Recently, I had an aha moment during my conversation with a newly connected friend who is also passionate about mental health. An aha moment about how depressing authenticity can cause depression and a setback in personal development. Growing in Asian culture, most of our families are conservative. We have many hidden rules and stigmas. Most of the time, we hear, “you shouldn’t do this…”; “you shouldn’t do that…”, “No one does this or that…” at home, at work or even among friends. We depressed our real personalities and characteristics to blend ourselves into the cultured society or to save other people’s faces. We lost ourselves in the process and lost our meaningful identities. I sighed at what happened to her and me. The enormous sigh is to the automatic system and close-minded culture. There is no appreciation for authenticity. We grow up with others’ expectations and react to societal norms but not our understanding and willingness. So, what exactly is authenticity?
What is Authenticity?
Authenticity is defined as “the degree to which one is true to one’s own personality, spirit, or character, despite external pressures” (Schrage, 2015). The main key point of the definition is “true to one’s own”. It is about being true to ourselves but not a forefront sincerity to other people. We could perform as a high emotional intellect in front of others by showing our sincerity in treating others. Yet, during the process, we might be hiding our true personalities and beliefs in our actions. To have a clearer illustration, let’s take the closest example around us: our relationship with our parents.
What do you do when your parents ask you not to do this or that? Do you listen to them obediently, or you are the ones that against their will and follow what you want to do? In my case, I obliged to their will many times even though I disagreed with their point of view and beliefs. I compromised and sacrificed for peace. I did not realise that compressing my characteristics and personalities for “peace” negatively impacted my emotions and mind. I surrendered to my depression and began to learn to be authentic to myself, even when conflicts happen.

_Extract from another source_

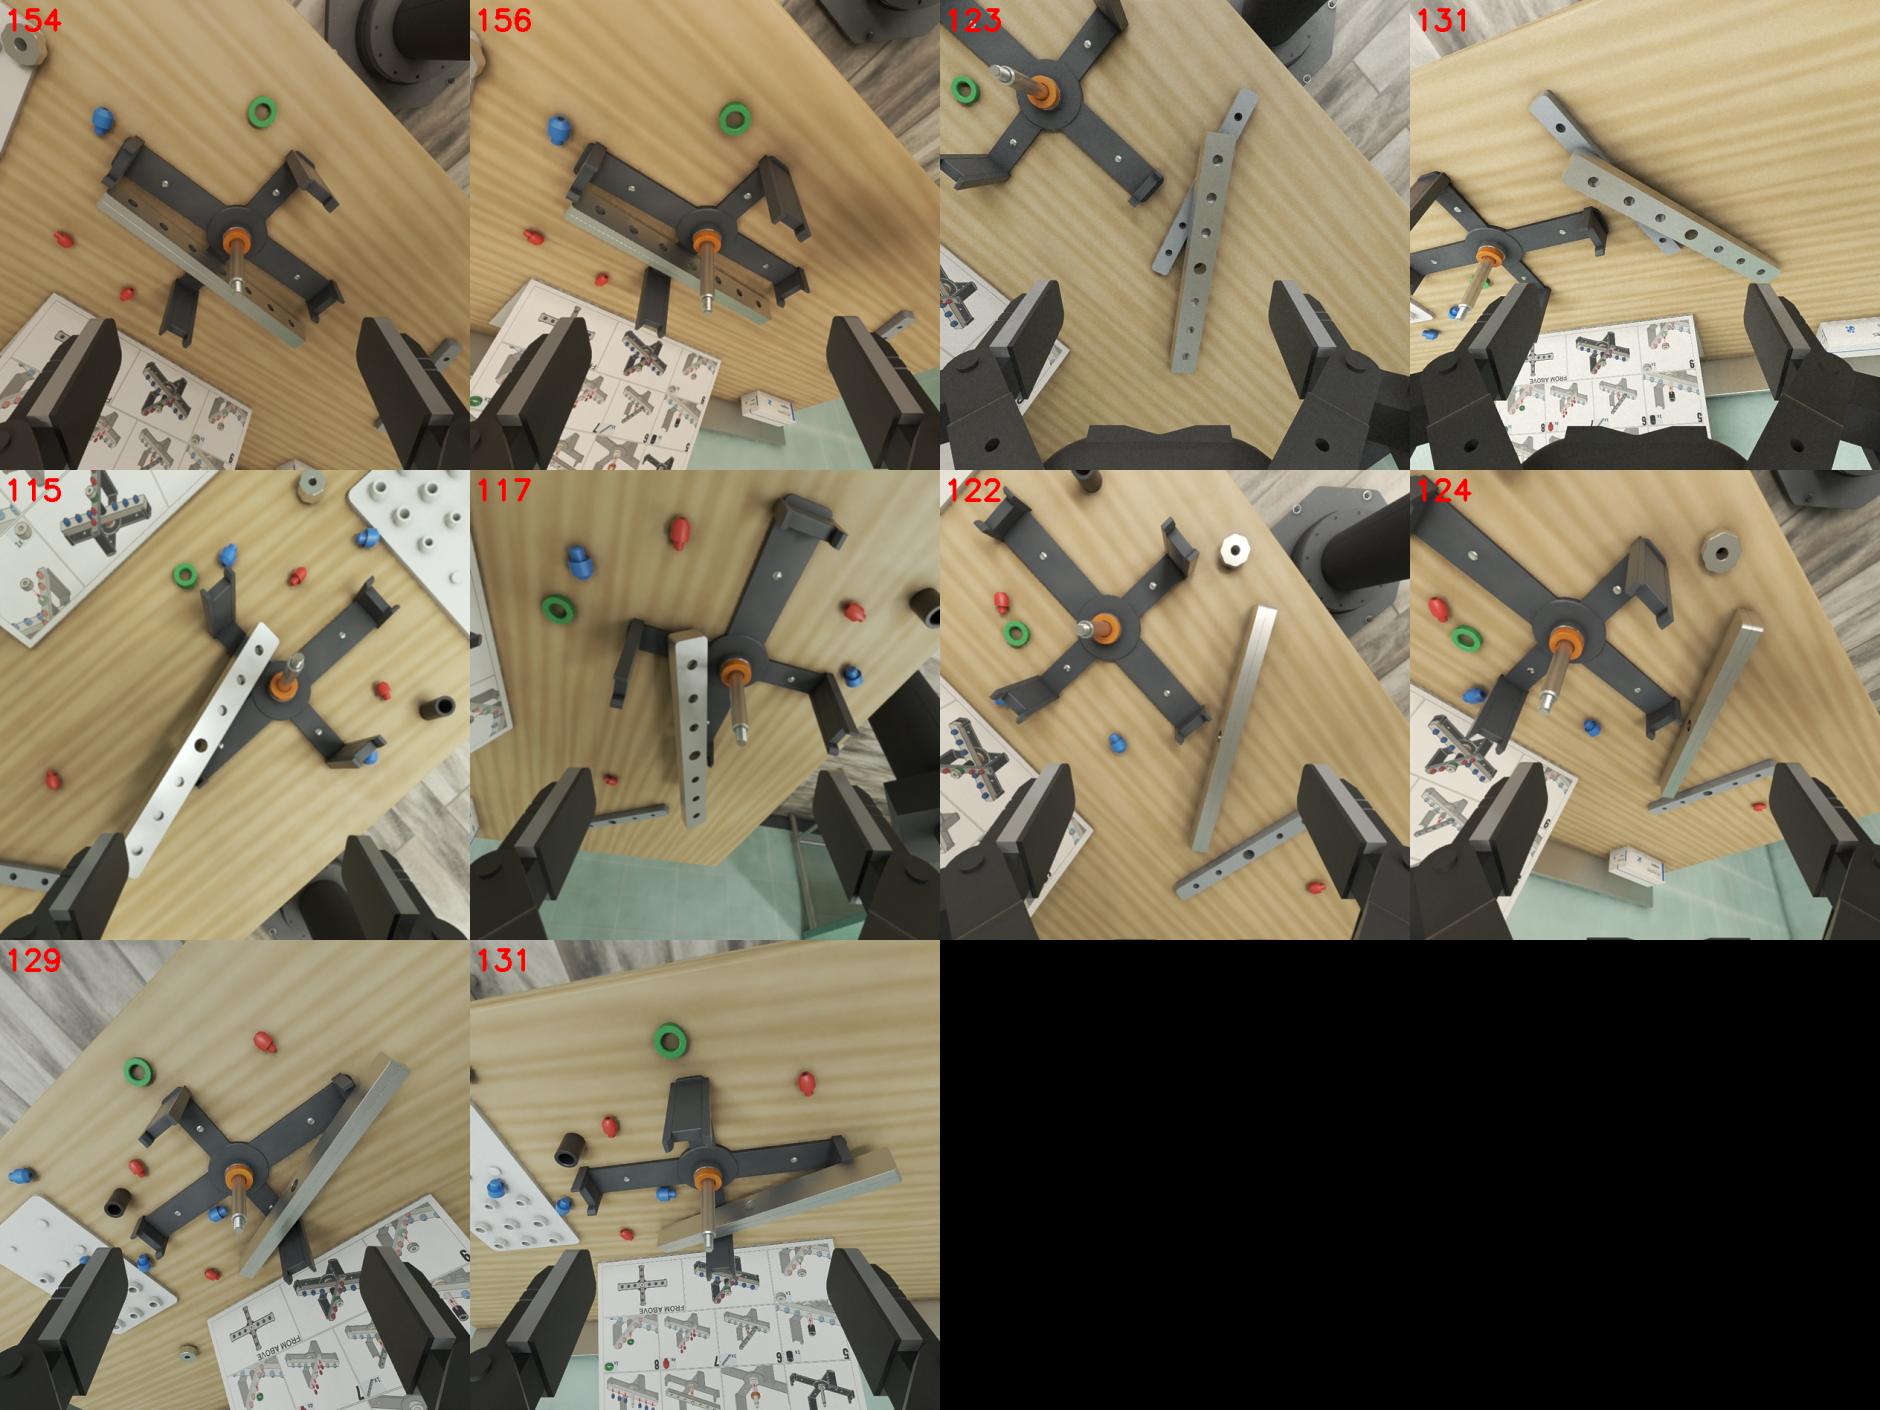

The Importance of Authenticity
Learn to be authentic is not easy. There are many external pressures to overcome. In my opinion, culture is the biggest challenge, whether it is family culture, work culture, or societal culture. Everyone around us might not favour us by being authentic. Only small groups of people embrace the value of authenticity. However, being authentic will bring us many positive values. A person who practices authenticity portraits many characteristics that could assist them in mental wellbeing and managing our life. Some of the traits are that the person has a growth mindset that is open to learning from mistakes; they are thoughtful people. Also, they have realistic perceptions of reality, helping them in rational thinking.
It takes time to learn to be authentic as it requires us to learn and know who we are, which is the hardest thing on earth. Meanwhile, the outcomes are always fruitful where we can accept who we are and express our emotions and feelings freely. Only by then, we have the capacity for other things that we care about. Significantly, be authentic is the pathway to true happiness. It is the advice I received the most – be true to yourself!